I am completely new to Tensorflow. I tried to tweak Deep MNIST to predict movie ratings in the MovieLens dataset. I've simplified the model a bit so that instead of using a 5-point scale, it's a simple binary Y / N rating (similar to the most recent rating system on Netflix). I am trying to use only partial scores to predict preferences for new items.

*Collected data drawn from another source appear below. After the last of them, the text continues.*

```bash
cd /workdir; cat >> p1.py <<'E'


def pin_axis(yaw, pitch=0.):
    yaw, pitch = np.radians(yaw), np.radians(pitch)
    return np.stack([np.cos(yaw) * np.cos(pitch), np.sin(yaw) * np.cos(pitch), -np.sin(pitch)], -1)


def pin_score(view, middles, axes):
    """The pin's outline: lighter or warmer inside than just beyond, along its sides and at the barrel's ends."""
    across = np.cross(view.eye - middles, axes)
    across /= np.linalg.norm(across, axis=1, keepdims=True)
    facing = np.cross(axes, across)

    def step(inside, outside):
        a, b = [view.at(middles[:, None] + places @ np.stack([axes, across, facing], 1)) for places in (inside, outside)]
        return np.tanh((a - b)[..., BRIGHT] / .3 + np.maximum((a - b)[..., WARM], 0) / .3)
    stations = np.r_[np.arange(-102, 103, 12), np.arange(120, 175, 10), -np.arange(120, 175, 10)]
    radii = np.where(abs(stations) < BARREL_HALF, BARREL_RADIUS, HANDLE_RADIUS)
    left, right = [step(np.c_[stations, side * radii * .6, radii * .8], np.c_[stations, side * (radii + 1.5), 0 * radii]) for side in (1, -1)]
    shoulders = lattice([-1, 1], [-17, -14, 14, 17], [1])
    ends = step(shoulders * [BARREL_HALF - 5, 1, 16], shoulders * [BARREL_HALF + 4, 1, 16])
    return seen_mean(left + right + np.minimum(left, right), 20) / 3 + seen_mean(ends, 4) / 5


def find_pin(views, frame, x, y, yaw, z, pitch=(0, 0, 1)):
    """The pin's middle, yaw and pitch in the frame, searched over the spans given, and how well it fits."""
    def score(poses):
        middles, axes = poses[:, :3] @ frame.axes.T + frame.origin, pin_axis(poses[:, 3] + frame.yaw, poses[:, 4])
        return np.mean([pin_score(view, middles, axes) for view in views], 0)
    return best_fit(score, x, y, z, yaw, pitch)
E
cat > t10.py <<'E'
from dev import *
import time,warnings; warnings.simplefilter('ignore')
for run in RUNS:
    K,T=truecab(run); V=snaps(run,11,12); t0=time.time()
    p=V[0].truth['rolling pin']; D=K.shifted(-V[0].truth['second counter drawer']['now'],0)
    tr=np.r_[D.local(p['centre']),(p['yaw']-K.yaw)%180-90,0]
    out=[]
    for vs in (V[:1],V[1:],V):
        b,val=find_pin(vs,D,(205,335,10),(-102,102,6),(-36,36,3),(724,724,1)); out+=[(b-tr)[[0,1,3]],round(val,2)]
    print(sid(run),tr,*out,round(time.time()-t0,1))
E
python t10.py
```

When training the model, I get the following error in the stack trace:

Traceback (most recent call last):
  File "/Users/Eric/dev/Coding Academy >Tutorials/tf_impl/deep_tf_group_rec_SO.py", line 223, in <module>
    train_step.run(feed_dict={x: batch_xs, y_: batch_ys, keep_prob: 0.5})
  File "/Library/Python/2.7/site->packages/tensorflow/python/framework/ops.py", line 1550, in run
    _run_using_default_session(self, feed_dict, self.graph, session)
  File "/Library/Python/2.7/site->packages/tensorflow/python/framework/ops.py", line 3764, in >_run_using_default_session
    session.run(operation, feed_dict)
  File "/Library/Python/2.7/site->packages/tensorflow/python/client/session.py", line 767, in run
    run_metadata_ptr)
  File "/Library/Python/2.7/site->packages/tensorflow/python/client/session.py", line 965, in _run
    feed_dict_string, options, run_metadata)
  File "/Library/Python/2.7/site->packages/tensorflow/python/client/session.py", line 1015, in _do_run
    target_list, options, run_metadata)
  File "/Library/Python/2.7/site->packages/tensorflow/python/client/session.py", line 1035, in _do_call
    raise type(e)(node_def, op, message)
tensorflow.python.framework.errors_impl.InvalidArgumentError: logits and >labels must be same size: logits_size=[1,2] labels_size=[50,2]
     [[Node: SoftmaxCrossEntropyWithLogits = >SoftmaxCrossEntropyWithLogits[T=DT_FLOAT, >_device="/job:localhost/replica:0/task:0/cpu:0"](Reshape_2, Reshape_3)]]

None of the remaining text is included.